Tuesday 16 August 2022

Introducing threatware

I'd like to share a tool that I have been working on that helps security and engineering teams to threat model.  I'd also like to share the threat modelling process it was designed to help with.  Both are meant as contributions to help make threat modelling easier (at least for some people).

I'm not going to go over the process in detail, I've captured that in this overview in the documentation.  I will give some context about the origin of the process and the tooling though.  

I have been doing some form of threat modelling for many years.  Originally the process was using my experience as a penetration tester to ask questions and focus on areas where vulnerabilities usually live.  The output was only ever a list of potential vulnerabilities that were discovered.  As I did more architecture and design work and found myself needing to create generic frameworks to mitigate threats and vulnerabilities, I found myself more and more modelling systems as a means for designing solutions.  That modelling then changed my approach to threat modelling as I sought for a more systematic approach, that could be consistent and lend itself to giving some assurance.  

Of course there were existing threat modelling tools to try to leverage to provide a more systematic approach.  I was not impressed.  The tooling I discovered needed me to invest a lot of time and effort and often the result was a plethora of threats that I knew were mostly noise and offered little value.  Many of the tools required complete indoctrination into the tools methodology, and if your use case wasn't in the sweet spot for the tool, you were out of luck.  These problems are by no means unique to threat modelling tools, or security tools, or really any tools.

So I started exploring developing my own approach.  I started to define a template of information that needed to be gathered in order to determine the threats against a system.  That template went through many iterations.  Initially it wanted so much information that it was difficult to populate, but the goal was not to miss any threats!  Through repeated use it became clear the balance between the burden of data collection and finding all the threats needed to be refined.  That became the process then, refine the template and evaluate the findings, determining what could be stripped out that offered little value.  Eventually the template began to require fewer changes, and I got more confidence that it found an acceptable amount of threats for the effort required.

I would say it was a success!  But with success comes different problems.  The teams I worked with could acknowledge that the template was doing a good job, but it was still not accessible to them to populate without a lot of hand holding.  As more teams wanted to benefit from using the template, the problem of scale emerged, as I was having difficulty keeping up with the demand - and that is not even mentioning the repetition of providing the same guidance to each team.  The next step was to produce detailed documentation so teams didn't need to come to me as the first step to populating the template.  This helped, but I was still reviewing the output, and the feedback loop for mistakes was too long.

Could tooling help to solve this?  The problem was the template was just a document, I wasn't capturing information in an app where it would be simpler to detect incorrect input.  I should write my own app!  Wow did I discover that was going to take a long time and a lot of work and likely just result in an inflexible approach that frustrated me about other tooling I had used.  I didn't want teams to have learn a new app, and I knew the business didn't (and shouldn't) want to commit to a process tied to an app.  I wanted teams to have the flexibility and familiarity that a document provides.  Actually one of the key features that many document solutions provide is the ability to provide inline comments, and this had proved invaluable in reviewing and communicating with teams asynchronously.  Replicating that in an app seemed to be well beyond what a part-time tool development effort could achieve.

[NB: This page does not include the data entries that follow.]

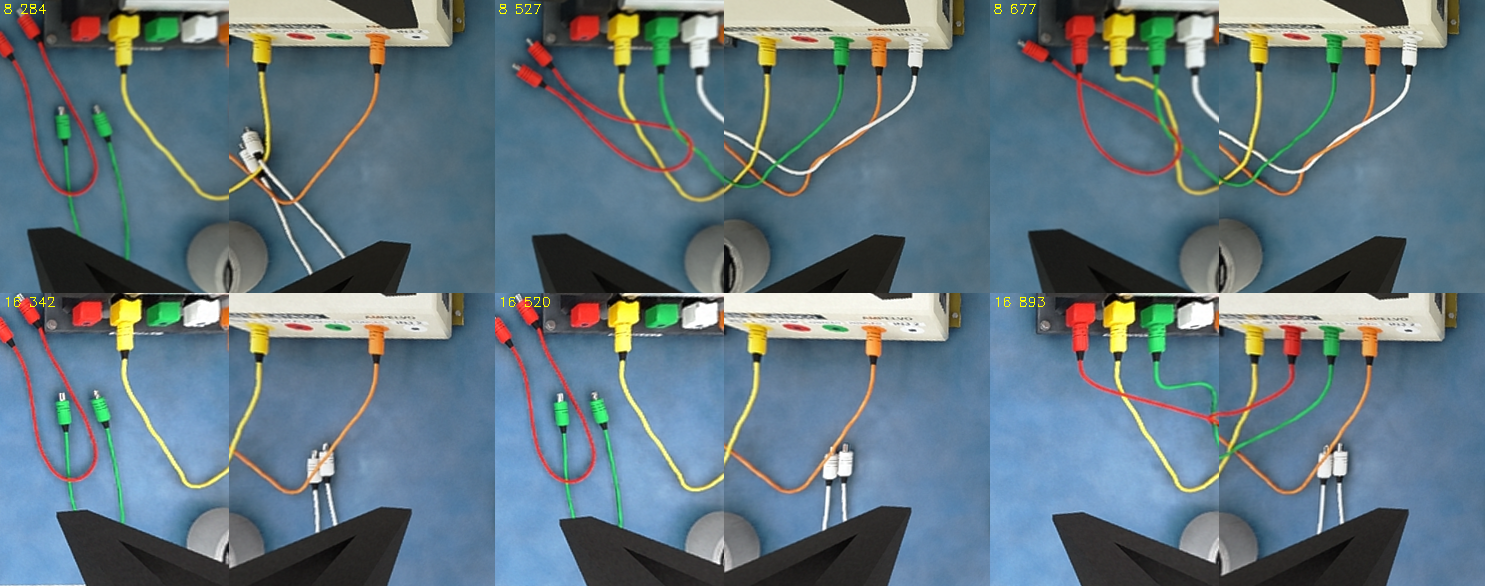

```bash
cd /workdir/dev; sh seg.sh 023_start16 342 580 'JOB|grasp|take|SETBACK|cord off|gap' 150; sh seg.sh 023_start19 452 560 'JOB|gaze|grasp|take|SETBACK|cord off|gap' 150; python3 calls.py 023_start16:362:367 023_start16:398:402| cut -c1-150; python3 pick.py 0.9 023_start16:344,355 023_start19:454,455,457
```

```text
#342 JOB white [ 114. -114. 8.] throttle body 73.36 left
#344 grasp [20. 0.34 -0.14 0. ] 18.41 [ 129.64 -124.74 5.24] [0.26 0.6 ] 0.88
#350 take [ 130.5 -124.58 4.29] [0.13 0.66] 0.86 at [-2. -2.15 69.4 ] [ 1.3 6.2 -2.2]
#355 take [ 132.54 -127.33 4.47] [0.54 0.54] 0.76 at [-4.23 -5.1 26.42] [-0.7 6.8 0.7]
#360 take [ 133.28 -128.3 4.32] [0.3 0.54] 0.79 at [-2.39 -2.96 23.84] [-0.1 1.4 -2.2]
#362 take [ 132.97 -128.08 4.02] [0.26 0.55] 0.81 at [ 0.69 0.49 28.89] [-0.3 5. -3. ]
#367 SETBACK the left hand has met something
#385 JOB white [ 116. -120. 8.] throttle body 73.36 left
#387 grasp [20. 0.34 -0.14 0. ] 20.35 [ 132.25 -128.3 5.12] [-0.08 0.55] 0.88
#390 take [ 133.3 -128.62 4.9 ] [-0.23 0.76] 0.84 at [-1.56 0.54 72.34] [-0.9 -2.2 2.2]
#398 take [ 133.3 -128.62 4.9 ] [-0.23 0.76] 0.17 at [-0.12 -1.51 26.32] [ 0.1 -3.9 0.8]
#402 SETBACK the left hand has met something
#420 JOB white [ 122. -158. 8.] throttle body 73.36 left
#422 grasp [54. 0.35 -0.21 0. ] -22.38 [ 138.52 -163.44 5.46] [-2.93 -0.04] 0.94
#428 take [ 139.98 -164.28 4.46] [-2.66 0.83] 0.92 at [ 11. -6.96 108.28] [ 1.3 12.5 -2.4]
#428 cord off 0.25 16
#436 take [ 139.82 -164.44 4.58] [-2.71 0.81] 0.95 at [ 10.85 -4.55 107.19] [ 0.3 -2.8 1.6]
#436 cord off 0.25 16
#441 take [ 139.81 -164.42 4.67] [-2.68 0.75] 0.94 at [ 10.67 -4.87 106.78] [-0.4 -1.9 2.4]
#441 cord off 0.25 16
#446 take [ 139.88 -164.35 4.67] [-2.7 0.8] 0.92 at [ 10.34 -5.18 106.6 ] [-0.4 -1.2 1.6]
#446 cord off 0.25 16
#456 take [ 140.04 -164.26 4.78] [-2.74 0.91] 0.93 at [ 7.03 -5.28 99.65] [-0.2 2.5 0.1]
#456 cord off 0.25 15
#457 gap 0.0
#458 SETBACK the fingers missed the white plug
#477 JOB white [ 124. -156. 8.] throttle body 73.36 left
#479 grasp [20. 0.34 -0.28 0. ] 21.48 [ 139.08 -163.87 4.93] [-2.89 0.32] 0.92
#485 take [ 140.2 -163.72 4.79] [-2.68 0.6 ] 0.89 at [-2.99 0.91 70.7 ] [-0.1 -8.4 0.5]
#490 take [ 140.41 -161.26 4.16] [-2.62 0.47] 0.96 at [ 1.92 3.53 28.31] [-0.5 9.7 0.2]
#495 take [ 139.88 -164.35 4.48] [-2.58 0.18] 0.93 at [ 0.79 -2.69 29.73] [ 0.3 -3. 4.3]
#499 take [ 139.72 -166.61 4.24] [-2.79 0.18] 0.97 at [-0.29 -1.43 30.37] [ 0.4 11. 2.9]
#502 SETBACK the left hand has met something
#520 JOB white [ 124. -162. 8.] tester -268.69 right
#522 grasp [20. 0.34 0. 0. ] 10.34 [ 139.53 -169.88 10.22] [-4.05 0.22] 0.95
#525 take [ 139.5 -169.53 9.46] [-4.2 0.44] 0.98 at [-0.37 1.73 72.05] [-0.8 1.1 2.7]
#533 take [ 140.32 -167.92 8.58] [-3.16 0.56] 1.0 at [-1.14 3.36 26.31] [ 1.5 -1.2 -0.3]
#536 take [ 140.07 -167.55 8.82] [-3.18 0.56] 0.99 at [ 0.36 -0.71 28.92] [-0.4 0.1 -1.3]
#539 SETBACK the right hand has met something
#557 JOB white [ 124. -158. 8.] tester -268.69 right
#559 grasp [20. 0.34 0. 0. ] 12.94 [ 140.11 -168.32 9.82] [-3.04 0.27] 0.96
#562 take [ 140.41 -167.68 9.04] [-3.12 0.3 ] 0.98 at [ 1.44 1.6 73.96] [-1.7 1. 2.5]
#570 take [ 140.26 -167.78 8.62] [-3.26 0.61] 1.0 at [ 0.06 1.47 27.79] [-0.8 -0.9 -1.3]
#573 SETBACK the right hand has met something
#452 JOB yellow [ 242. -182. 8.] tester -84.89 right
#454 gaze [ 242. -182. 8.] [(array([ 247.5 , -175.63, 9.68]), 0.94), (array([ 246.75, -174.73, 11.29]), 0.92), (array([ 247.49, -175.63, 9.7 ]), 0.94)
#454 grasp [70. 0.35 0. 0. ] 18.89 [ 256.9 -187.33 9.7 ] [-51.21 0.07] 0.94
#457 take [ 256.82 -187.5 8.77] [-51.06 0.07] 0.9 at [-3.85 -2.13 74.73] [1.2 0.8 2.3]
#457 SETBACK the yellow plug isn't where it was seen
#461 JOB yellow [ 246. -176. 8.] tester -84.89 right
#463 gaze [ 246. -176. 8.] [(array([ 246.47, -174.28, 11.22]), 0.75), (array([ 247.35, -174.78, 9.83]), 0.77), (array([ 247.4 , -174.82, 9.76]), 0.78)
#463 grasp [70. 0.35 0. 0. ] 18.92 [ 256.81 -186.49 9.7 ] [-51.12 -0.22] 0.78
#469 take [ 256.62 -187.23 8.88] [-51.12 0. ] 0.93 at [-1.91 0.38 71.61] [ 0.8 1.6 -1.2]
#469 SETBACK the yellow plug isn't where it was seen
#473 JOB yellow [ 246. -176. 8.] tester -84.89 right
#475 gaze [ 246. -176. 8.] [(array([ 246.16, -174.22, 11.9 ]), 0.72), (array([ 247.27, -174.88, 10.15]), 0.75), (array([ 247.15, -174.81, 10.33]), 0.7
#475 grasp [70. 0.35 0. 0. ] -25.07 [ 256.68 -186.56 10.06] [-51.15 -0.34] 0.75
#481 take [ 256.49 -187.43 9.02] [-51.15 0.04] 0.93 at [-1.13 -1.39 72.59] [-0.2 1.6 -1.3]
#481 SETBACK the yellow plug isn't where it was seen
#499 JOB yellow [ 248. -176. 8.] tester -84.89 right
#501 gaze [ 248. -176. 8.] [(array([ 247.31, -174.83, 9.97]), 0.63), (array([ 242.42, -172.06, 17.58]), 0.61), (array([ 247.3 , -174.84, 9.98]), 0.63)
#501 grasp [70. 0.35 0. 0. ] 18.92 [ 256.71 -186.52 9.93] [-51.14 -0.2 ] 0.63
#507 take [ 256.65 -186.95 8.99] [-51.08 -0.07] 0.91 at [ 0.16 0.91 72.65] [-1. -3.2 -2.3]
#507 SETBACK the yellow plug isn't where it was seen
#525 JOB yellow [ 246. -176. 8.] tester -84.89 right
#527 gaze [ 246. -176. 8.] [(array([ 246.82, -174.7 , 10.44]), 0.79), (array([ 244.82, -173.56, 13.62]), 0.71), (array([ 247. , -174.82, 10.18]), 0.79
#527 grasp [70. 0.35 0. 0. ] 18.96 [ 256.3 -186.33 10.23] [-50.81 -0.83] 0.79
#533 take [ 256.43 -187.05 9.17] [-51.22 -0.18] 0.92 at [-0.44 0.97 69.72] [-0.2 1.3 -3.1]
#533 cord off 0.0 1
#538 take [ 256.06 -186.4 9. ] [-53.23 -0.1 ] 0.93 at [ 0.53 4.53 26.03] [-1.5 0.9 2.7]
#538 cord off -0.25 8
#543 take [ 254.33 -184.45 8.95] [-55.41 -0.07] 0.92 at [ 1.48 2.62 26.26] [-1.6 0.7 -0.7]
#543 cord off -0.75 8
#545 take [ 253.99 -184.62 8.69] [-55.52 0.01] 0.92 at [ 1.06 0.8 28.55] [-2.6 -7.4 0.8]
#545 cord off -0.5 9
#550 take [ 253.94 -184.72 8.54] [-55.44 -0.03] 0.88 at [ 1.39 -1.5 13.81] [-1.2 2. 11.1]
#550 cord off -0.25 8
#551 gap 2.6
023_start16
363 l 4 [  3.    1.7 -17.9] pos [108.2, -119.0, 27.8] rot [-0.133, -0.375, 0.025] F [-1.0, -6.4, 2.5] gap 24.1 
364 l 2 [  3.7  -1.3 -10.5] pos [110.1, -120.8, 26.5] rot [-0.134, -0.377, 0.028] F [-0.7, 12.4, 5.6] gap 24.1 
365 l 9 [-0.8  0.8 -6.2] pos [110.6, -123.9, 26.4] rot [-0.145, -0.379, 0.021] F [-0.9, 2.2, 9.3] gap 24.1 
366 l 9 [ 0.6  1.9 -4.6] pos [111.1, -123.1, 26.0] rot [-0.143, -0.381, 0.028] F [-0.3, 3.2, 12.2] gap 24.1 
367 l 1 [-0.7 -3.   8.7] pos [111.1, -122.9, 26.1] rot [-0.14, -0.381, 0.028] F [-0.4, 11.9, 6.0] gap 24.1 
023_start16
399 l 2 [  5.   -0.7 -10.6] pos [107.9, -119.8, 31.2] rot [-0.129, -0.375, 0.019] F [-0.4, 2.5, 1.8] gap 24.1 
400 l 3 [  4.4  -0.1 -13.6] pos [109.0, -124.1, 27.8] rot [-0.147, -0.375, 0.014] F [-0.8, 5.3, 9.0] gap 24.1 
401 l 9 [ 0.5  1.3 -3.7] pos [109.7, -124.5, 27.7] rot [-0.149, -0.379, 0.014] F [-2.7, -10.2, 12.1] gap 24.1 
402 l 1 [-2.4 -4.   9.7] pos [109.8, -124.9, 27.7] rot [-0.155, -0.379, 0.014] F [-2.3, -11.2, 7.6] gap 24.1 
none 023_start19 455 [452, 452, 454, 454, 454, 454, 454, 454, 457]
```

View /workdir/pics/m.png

But I could do some basic tooling still.  Some automation that highlighted the really common errors teams were making that were the real time intensive parts of reviewing threat models.  So scripts were written.  The format of the document was assumed, information was extracted and verification was applied.  With something working I then moved it to an AWS Lambda function so teams could benefit from just a simple request in the browser.  Now whenever someone created a new threat model and asked me to review it, the first thing I told them was to run the tool and fix the errors.  This was a huge help to me.  What surprised me was how positive the reaction was from teams, they loved that they could use a tool to help validate their threat model!

There was a real 'golden age' for a period of time as I refined the tool to deliver more value to both me and the teams, and it enabled even more threat models to be created and threat models to be updated as well.  Unfortunately with success, scaling becomes a problem that won't go away, and it was clear more changes were needed to support demand, but the tooling I had was creaking at the seams.

Regardless of being a victim of its own success, and forgive me for thinking so, but what I had created seemed like an approach to threat modelling that others in the industry might find useful, and the seeds were planted for how I could share this with the world.  In its current state it was not shareable, it needed to be re-written from scratch (and independently of the company I was working for).  There was also the danger of hubris over the template I had created, as it would not suit everyone's situation.  

So I made the decision to build something that could support a flexible format for the template but still be able to provide validation.  I would provide an example template that others can use if they so choose, but if someone wanted to do something completely different they can do that also.  I also made the decision that the tooling needed to support the management of threat models, as I had first hand experience of a successful threat modelling process, and managing all those threat models required processes as well.

And that is how threatware was born.  The documentation hopefully gives all the detail you need, and while I use it daily, I would still only consider it in beta, as there are still occasional issues that need to be resolved.

If you need to do threat modelling, you might find it useful.  I threat model and it helps me a lot.